Übungsleiterpauschale Gerichtsurteil im Finaztip-Newsletter

  • Hallo,


    im letzten Newsletter war von einem Urteil die Rede.


    Ich bin nicht sicher, ob ich das richtig verstanden habe. Bisher bin ich davon ausgegangen, dass die Ausgaben im Rahmen der Übungsleiterpauschale gar nicht berücksichtigt werden, weil es sich ja um eine Pauschale handelt. Also wenn ich z. B. im Jahr 3000 Euro aus Übungsleitertätigkeit einnehme, dann kann ich nur die 2400 Euro davon abziehen und erst von den restlichen 600, die dann als selbstständige Tätigkeit berechnet würden, Werbungskosten abziehen, so hatte mir das damals jemand in der Hotline des Finanzamtes erzählt.

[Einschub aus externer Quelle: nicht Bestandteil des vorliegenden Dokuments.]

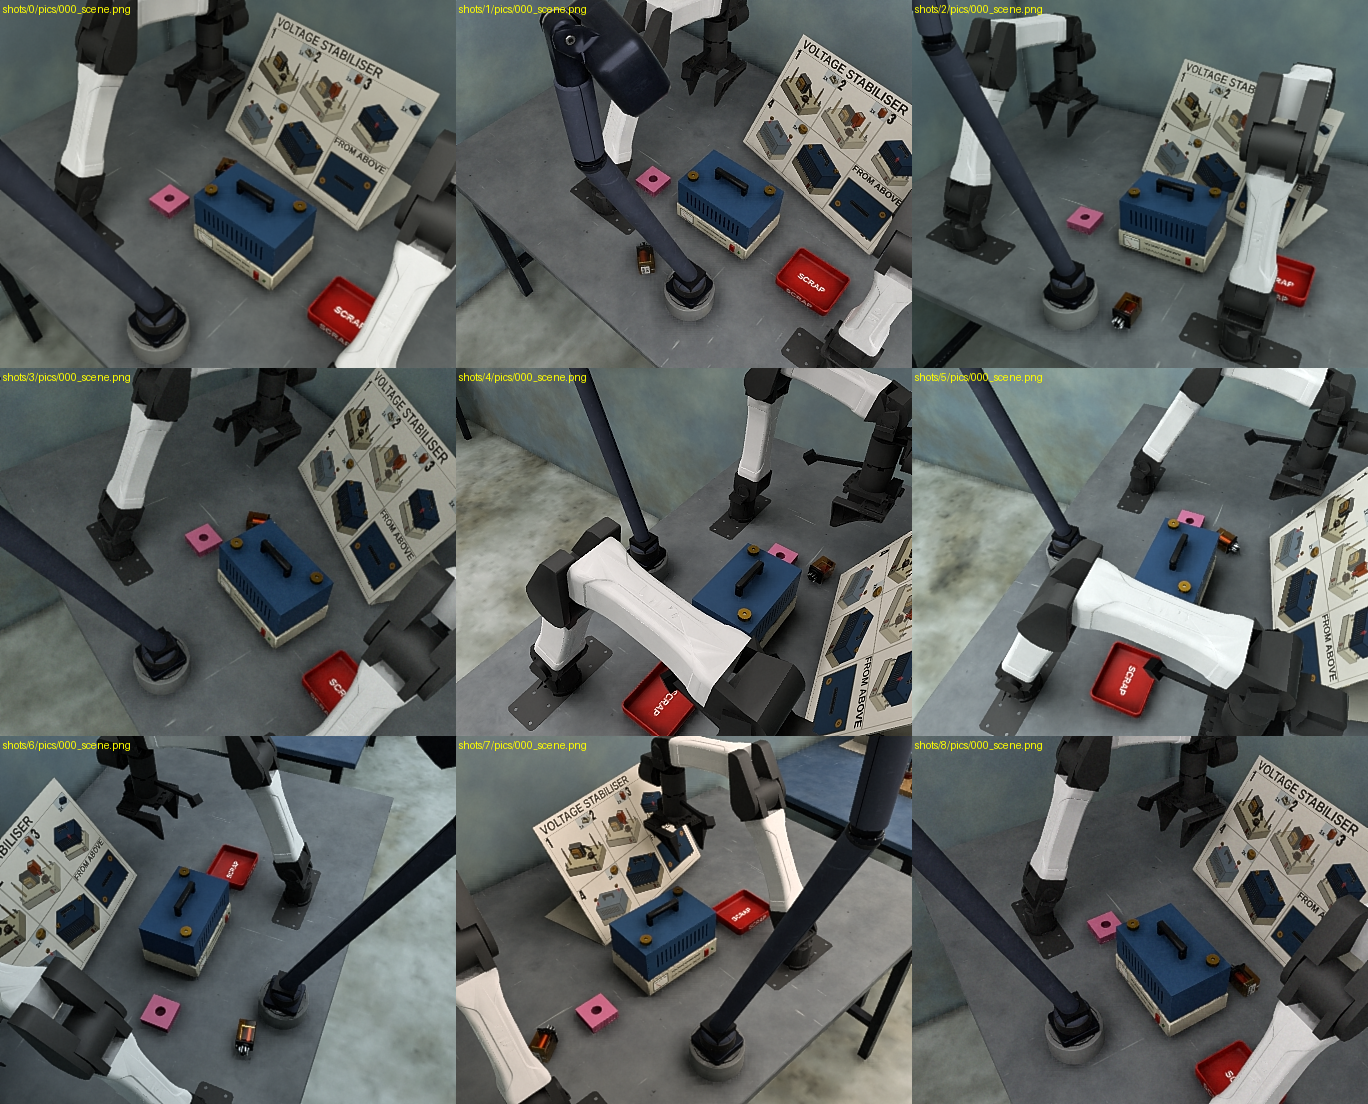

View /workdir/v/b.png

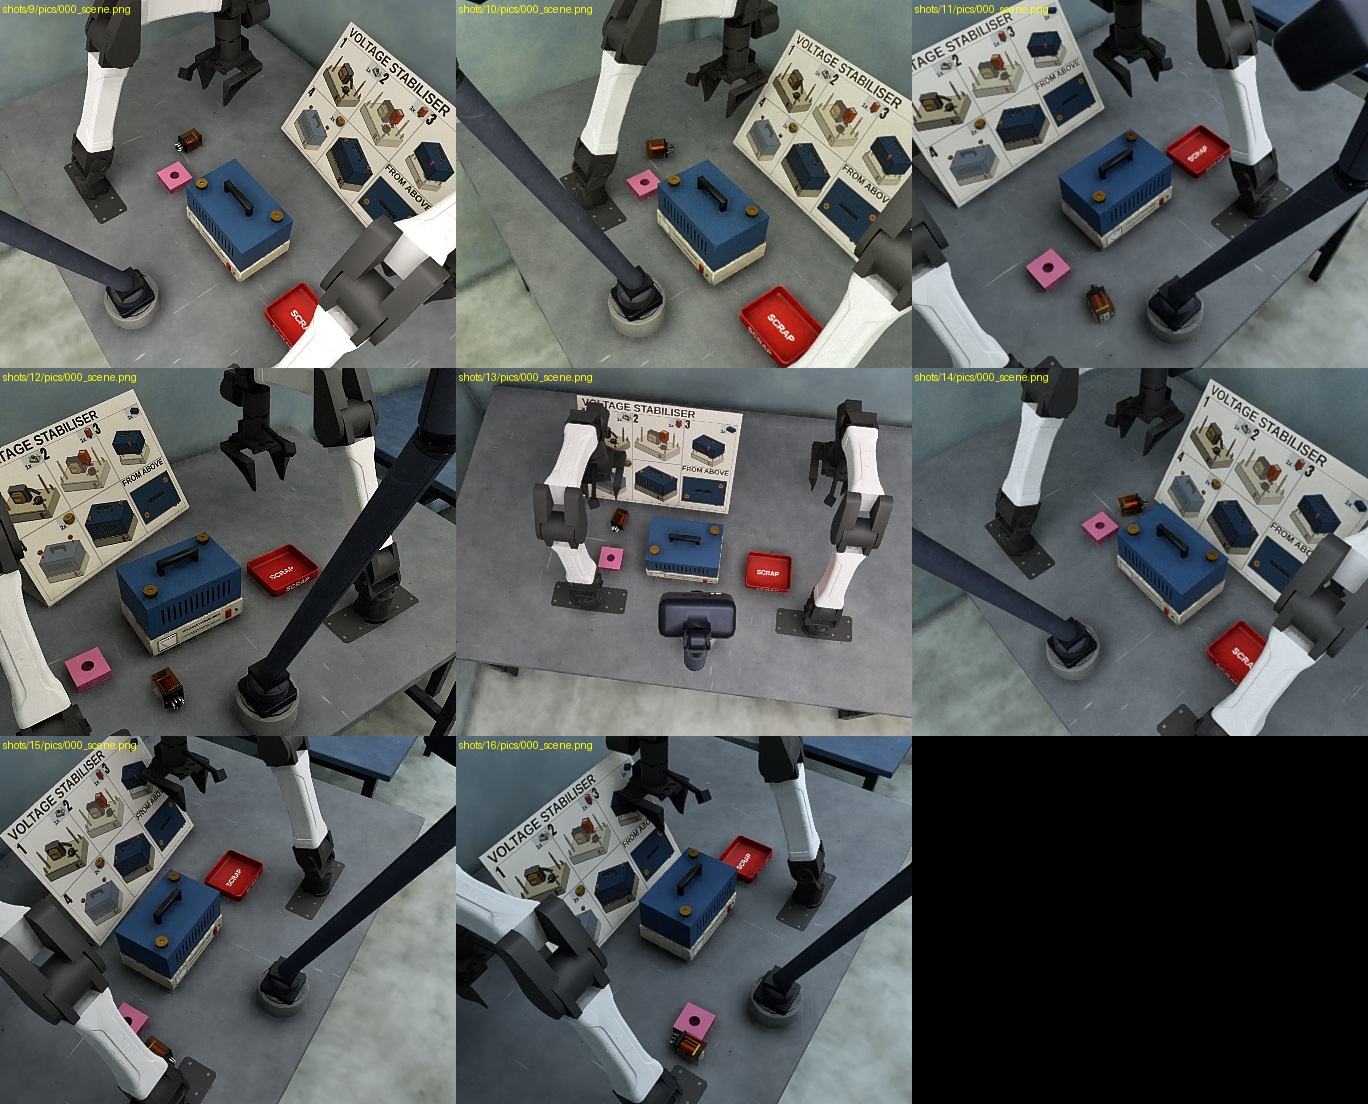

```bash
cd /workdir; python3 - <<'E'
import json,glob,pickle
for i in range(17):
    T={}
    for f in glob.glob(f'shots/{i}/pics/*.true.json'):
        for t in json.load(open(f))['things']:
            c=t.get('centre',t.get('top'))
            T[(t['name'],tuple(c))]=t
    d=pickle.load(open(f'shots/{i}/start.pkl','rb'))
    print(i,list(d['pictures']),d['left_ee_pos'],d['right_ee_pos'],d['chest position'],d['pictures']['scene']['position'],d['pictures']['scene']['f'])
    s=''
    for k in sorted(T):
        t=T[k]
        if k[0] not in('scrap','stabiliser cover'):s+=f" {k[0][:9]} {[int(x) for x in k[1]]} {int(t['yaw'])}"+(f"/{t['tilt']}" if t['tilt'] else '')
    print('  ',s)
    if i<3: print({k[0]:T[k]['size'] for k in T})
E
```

    Ich arbeite nämlich für einen Verein mit Kindern, da fahren wir z. B. auf Freizeiten etc. und dafür entstehen bei mir auch Kosten (Reisekosten, Materialien, Verpflegungsmehraufwand vielleicht sogar) und das rechne ich immer über diese Pauschale ab. das letzte Jahr war ich eh unter den 2400 €, aber das Jahr davor war ich z. B. darüber und falls ich zukünftig noch mal darüber komme, wäre für mich interessant das zu wissen.


    Liebe Grüße und einen schönen Tag :-)

  • Also, unser Steuerexperte sagt:


    "im folgenden Ratgeber
    https://www.finanztip.de/uebungsleiterpauschale/
    steht unter 5. ausführlich wie man einen Verlust aus einer Übungsleitertätigkeit geltend machen kann.
    Das neue BFH-Urteil stellt jetzt klar, dass ein Verlust auch dann möglich ist, wenn die Einnahmen sogar niedriger sind als die 2.400 Euro-Pauschale. Insofern bestätigt es die Berechnung des dort dargestellten Beispiels Tanzsport-Übungsleiter (FG Rheinland-Pfalz vom 23.5.2011). Manche Finanzämter haben das bislang anders berechnet."